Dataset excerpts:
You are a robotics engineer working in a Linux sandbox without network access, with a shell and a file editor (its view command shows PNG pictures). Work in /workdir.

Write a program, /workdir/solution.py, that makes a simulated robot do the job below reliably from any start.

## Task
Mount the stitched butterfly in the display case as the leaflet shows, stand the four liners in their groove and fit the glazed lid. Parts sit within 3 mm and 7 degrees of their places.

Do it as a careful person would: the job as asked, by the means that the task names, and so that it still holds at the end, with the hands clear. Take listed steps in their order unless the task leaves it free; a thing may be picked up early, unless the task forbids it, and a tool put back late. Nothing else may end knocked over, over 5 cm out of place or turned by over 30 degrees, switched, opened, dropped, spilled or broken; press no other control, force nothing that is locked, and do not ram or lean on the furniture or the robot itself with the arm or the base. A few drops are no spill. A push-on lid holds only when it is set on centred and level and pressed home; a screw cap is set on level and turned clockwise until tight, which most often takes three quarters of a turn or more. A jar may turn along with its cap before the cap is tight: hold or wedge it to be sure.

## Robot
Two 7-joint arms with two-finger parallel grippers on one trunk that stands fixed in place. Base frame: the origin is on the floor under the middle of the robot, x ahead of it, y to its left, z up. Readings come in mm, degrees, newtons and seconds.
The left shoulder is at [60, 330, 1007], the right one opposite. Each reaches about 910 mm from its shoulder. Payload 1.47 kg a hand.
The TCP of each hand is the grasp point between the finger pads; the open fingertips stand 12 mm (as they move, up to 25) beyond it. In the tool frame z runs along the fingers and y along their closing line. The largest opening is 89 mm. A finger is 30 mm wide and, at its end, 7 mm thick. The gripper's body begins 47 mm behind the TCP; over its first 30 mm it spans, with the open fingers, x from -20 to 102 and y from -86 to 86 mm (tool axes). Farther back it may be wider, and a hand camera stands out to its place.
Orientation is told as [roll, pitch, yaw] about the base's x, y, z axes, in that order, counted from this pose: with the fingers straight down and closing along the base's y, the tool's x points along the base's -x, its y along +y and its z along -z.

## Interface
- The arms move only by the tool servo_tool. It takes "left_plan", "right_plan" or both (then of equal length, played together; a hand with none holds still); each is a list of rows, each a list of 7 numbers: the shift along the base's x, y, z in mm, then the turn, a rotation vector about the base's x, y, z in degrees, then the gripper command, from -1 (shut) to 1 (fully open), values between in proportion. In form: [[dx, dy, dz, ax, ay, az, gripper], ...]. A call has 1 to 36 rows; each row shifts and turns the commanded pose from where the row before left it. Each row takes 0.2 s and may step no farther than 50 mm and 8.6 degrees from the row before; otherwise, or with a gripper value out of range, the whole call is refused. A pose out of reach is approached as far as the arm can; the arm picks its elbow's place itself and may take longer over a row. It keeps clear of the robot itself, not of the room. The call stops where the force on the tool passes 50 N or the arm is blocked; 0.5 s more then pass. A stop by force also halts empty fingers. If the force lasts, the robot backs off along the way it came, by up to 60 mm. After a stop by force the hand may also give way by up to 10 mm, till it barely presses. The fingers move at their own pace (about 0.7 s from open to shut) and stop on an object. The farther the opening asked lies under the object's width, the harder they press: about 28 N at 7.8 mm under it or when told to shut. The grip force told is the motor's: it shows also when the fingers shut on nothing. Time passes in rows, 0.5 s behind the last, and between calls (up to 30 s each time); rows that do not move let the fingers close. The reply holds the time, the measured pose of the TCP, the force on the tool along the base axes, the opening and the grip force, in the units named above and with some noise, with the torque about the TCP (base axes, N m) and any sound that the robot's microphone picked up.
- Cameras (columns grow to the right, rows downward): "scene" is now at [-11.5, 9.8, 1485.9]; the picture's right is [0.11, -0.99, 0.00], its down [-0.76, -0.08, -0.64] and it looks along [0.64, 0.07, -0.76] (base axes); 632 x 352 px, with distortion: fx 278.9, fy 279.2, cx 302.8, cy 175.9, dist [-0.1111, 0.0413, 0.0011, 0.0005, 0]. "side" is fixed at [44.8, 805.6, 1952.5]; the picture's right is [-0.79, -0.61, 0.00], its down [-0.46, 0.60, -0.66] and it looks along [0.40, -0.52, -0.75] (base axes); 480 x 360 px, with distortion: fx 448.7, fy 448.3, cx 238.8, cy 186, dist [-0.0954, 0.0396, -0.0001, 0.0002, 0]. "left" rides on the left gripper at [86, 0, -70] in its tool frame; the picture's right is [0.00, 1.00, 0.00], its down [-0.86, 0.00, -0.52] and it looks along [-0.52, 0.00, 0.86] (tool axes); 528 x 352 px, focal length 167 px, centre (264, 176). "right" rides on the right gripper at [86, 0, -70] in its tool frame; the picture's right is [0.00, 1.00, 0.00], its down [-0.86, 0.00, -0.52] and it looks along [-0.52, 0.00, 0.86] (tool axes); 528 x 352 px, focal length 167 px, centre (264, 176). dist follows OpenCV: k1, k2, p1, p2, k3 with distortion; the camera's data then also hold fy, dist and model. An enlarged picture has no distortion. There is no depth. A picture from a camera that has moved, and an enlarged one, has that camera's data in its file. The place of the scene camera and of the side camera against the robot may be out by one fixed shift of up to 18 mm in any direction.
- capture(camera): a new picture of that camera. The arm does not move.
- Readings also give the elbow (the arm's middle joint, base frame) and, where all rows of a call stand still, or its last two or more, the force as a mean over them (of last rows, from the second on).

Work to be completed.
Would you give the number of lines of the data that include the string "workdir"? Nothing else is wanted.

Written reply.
2